This will be my first blog so no hating! Understood? Good.
So I’m at the age now where everyone is asking me what I’m going to do as far as job and future and et cetera. I used to struggle to find a good answer, something that the person I was speaking to would approve of and when I say “used to” that means from junior high to about a month ago. Honestly, I am tired of trying to find a career that requires you to go to college. Does that make sense? Meaning if you don’t go to college then you are wasting your life away and nothing good will ever happen to you just because you won’t put yourself in thousands of dollars’ worth of debt—-general idea from most. You get my point now? Most people think of a career as a teacher, doctor, veterinarian, dentist or whatever else. My thing is why can’t just living for Jesus be a career? Sounds good to me.
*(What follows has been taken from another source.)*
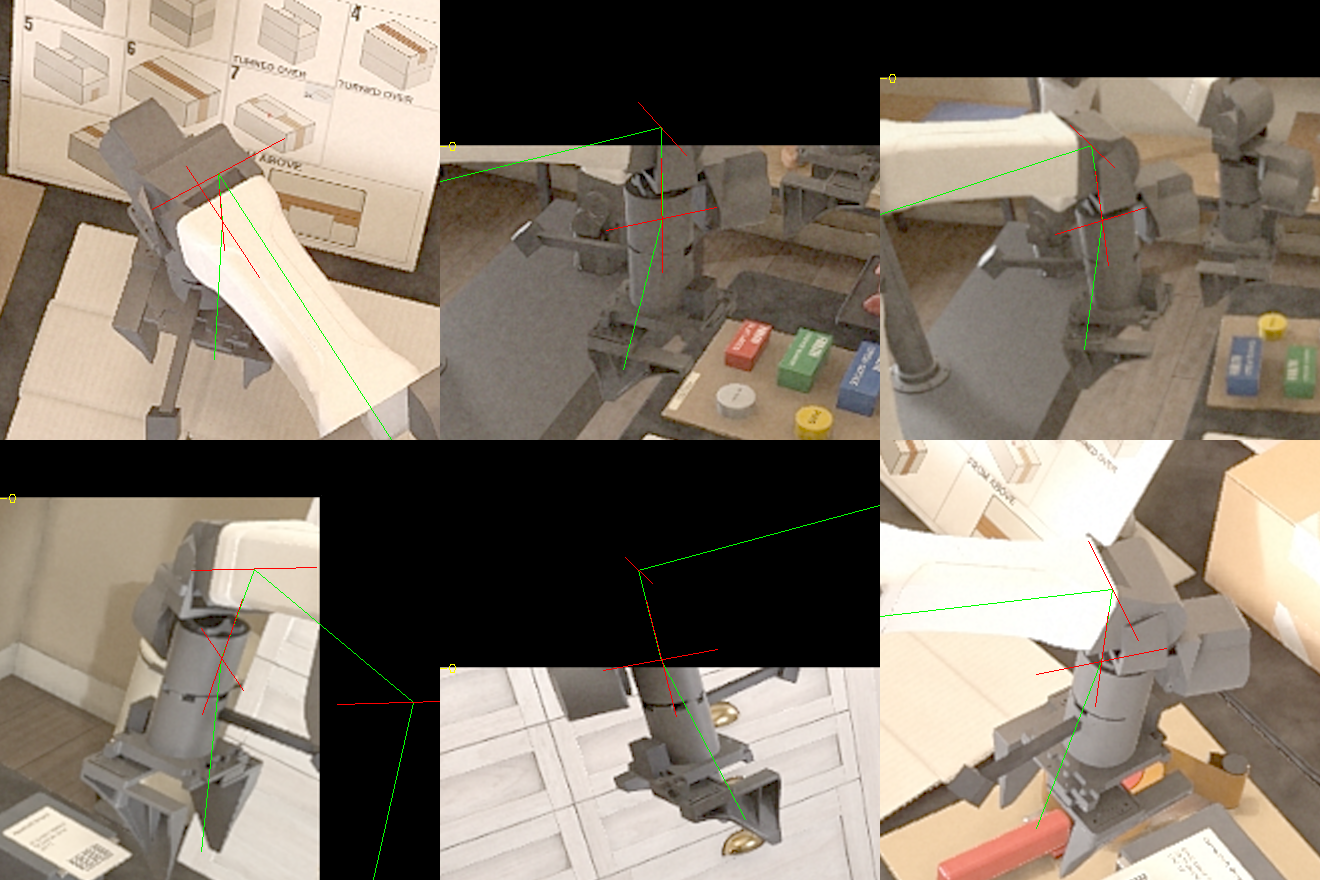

I have recently told a few lucky folks about this thought and the feedback wasn’t too hot. They all just think it isn’t realistic. What about money? Security? This? That? My thought process is that Jesus will provide. Jesus is my safe place. Joy, love, hope……all things that are a guarantee when it comes to Jesus. But, a normal job including all those things, ehhh I’m not too sure. I mean it is possible, I just don’t think it’s for me.
I just do not want a normal life. I’ve lived a pretty normal life so far and not that it isn’t fun and such, but I like the idea of a crazy, radical, one week here the next there, kind of life. I want my kids to grow up knowing Jesus, not finding him periodically throughout their lives whenever they must call upon him because they aren’t happy with their current situation. I’m not trying to say I don’t ever want a job, because I actually am currently employed! I am obviously going to have to do something for a bit. My heart is just really pulling me out of the mundane things in life!
For me, right now, it’s already hard to connect with Jesus every day. Distractions happen and they always will, but when I am completely and totally living my life for him it is never ending! I mean his love is already never ending……okay sometimes you just have to be inside my head to wholly understand what I am trying to get across.
Recently, I took a trip to North Carolina where the whole trip was about Jesus and just getting closer to him and grasping him with everything in you. I adored, adored, adored, that trip. It just felt so good to just be with Jesus and worship him continuously. I honestly feel like I never stopped being with Jesus the whole time. It was incredible! That’s what we are supposed to do anyways, right? Worship Him all the days of our lives. (Hah, isn’t that a soap show or whatever they are called?) That trip just put everything into perspective for me pretty much. I mean I still have doubts sometimes and I’m actually pooping my pants due to the fact that some of my family members will read this and decide to disown me. Remember the good times, people! But, what is a girl to do! I’m just trying to find my way in this world with Jesus by my side. Is that so wrong!?